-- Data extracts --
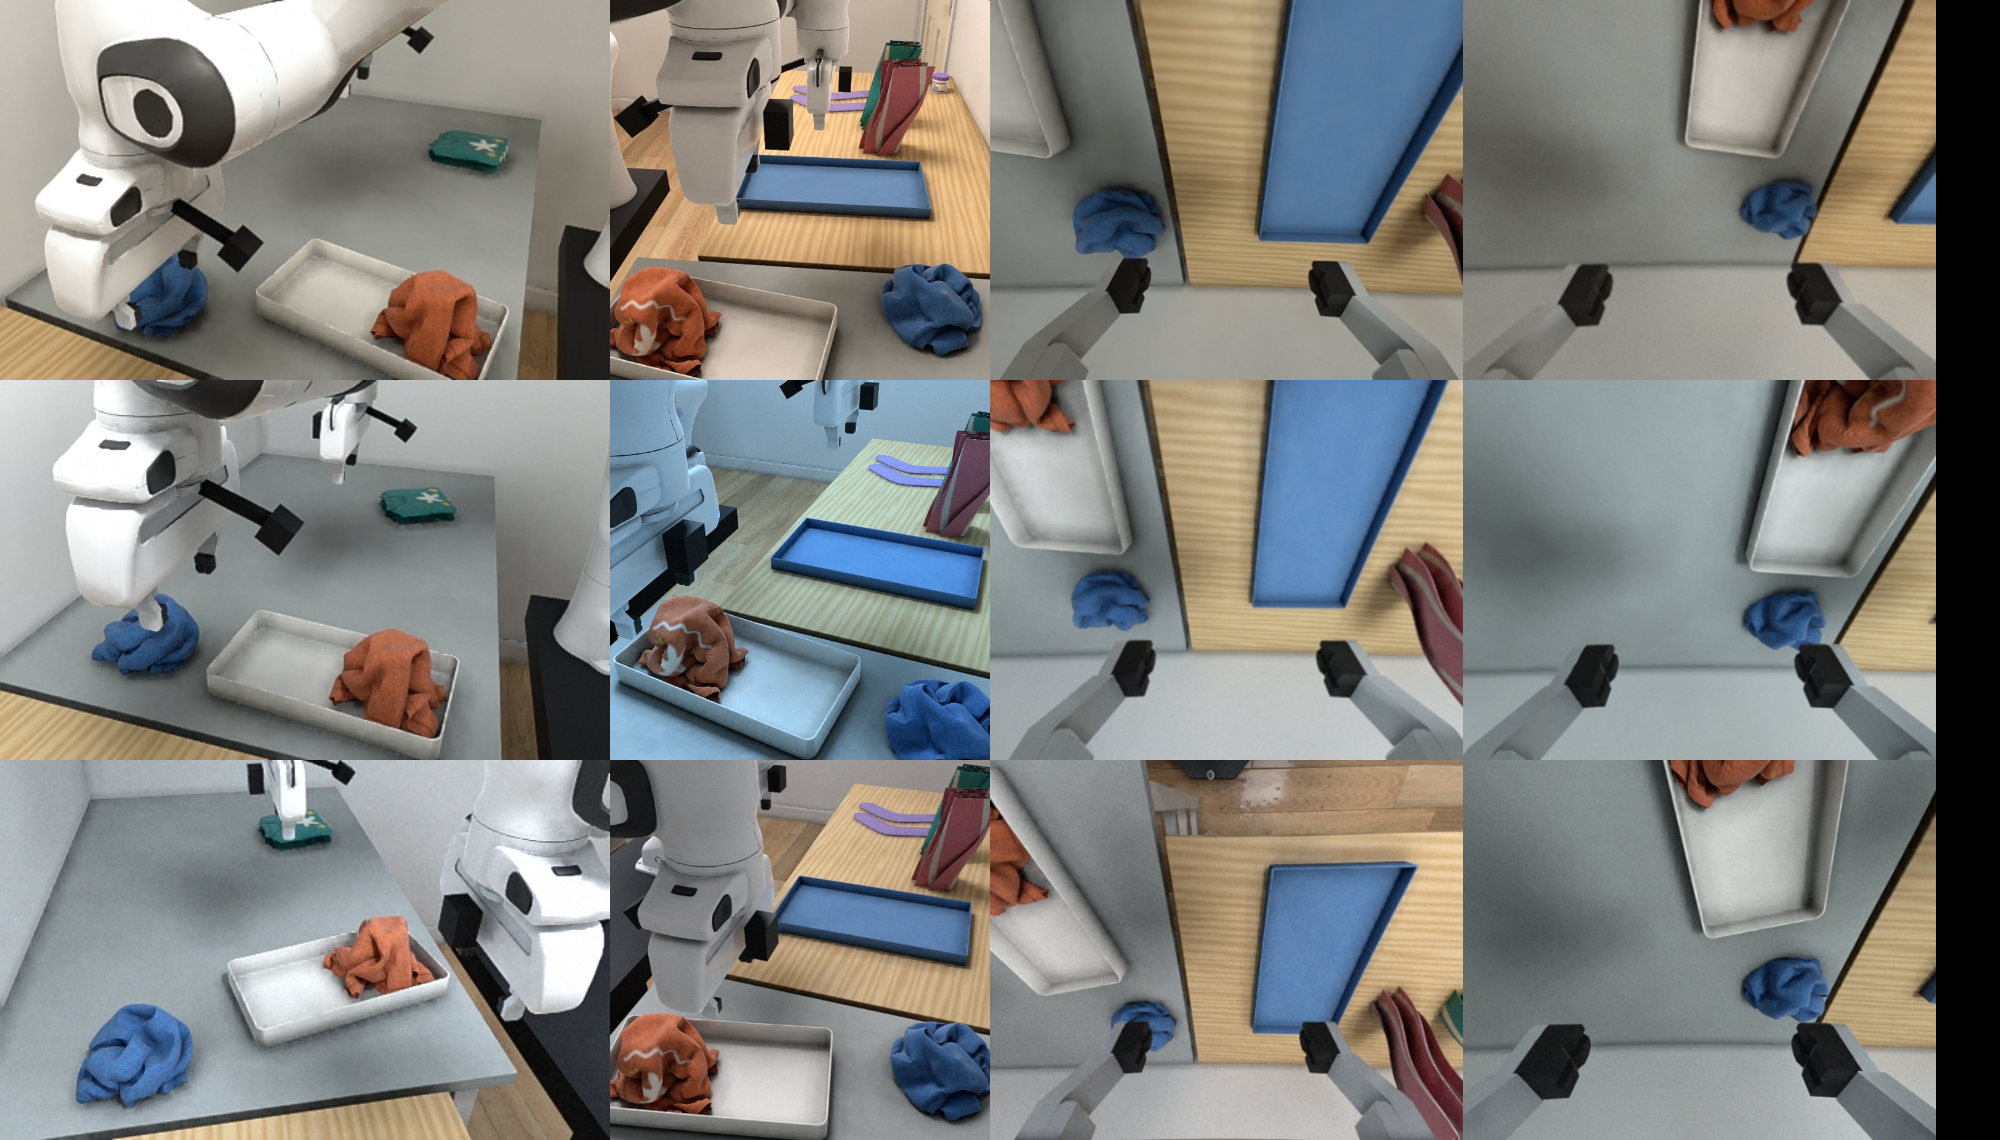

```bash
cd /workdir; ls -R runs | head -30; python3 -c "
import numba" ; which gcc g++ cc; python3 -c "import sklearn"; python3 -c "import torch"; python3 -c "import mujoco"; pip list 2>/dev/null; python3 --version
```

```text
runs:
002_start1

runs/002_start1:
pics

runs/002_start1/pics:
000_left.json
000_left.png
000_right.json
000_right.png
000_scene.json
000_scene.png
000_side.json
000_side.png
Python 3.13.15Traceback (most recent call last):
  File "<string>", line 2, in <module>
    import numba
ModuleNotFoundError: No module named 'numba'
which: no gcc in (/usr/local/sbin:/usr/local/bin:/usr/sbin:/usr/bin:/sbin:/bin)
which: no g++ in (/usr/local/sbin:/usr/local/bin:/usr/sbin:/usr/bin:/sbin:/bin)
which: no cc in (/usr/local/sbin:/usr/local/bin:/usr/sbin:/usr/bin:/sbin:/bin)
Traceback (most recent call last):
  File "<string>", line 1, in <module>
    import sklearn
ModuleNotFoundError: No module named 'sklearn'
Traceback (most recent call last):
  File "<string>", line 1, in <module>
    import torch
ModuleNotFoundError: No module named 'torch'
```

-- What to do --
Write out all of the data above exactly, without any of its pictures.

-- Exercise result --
```bash
cd /workdir; ls -R runs | head -30; python3 -c "
import numba" ; which gcc g++ cc; python3 -c "import sklearn"; python3 -c "import torch"; python3 -c "import mujoco"; pip list 2>/dev/null; python3 --version
```

```text
runs:
002_start1

runs/002_start1:
pics

runs/002_start1/pics:
000_left.json
000_left.png
000_right.json
000_right.png
000_scene.json
000_scene.png
000_side.json
000_side.png
Python 3.13.15Traceback (most recent call last):
  File "<string>", line 2, in <module>
    import numba
ModuleNotFoundError: No module named 'numba'
which: no gcc in (/usr/local/sbin:/usr/local/bin:/usr/sbin:/usr/bin:/sbin:/bin)
which: no g++ in (/usr/local/sbin:/usr/local/bin:/usr/sbin:/usr/bin:/sbin:/bin)
which: no cc in (/usr/local/sbin:/usr/local/bin:/usr/sbin:/usr/bin:/sbin:/bin)
Traceback (most recent call last):
  File "<string>", line 1, in <module>
    import sklearn
ModuleNotFoundError: No module named 'sklearn'
Traceback (most recent call last):
  File "<string>", line 1, in <module>
    import torch
ModuleNotFoundError: No module named 'torch'
```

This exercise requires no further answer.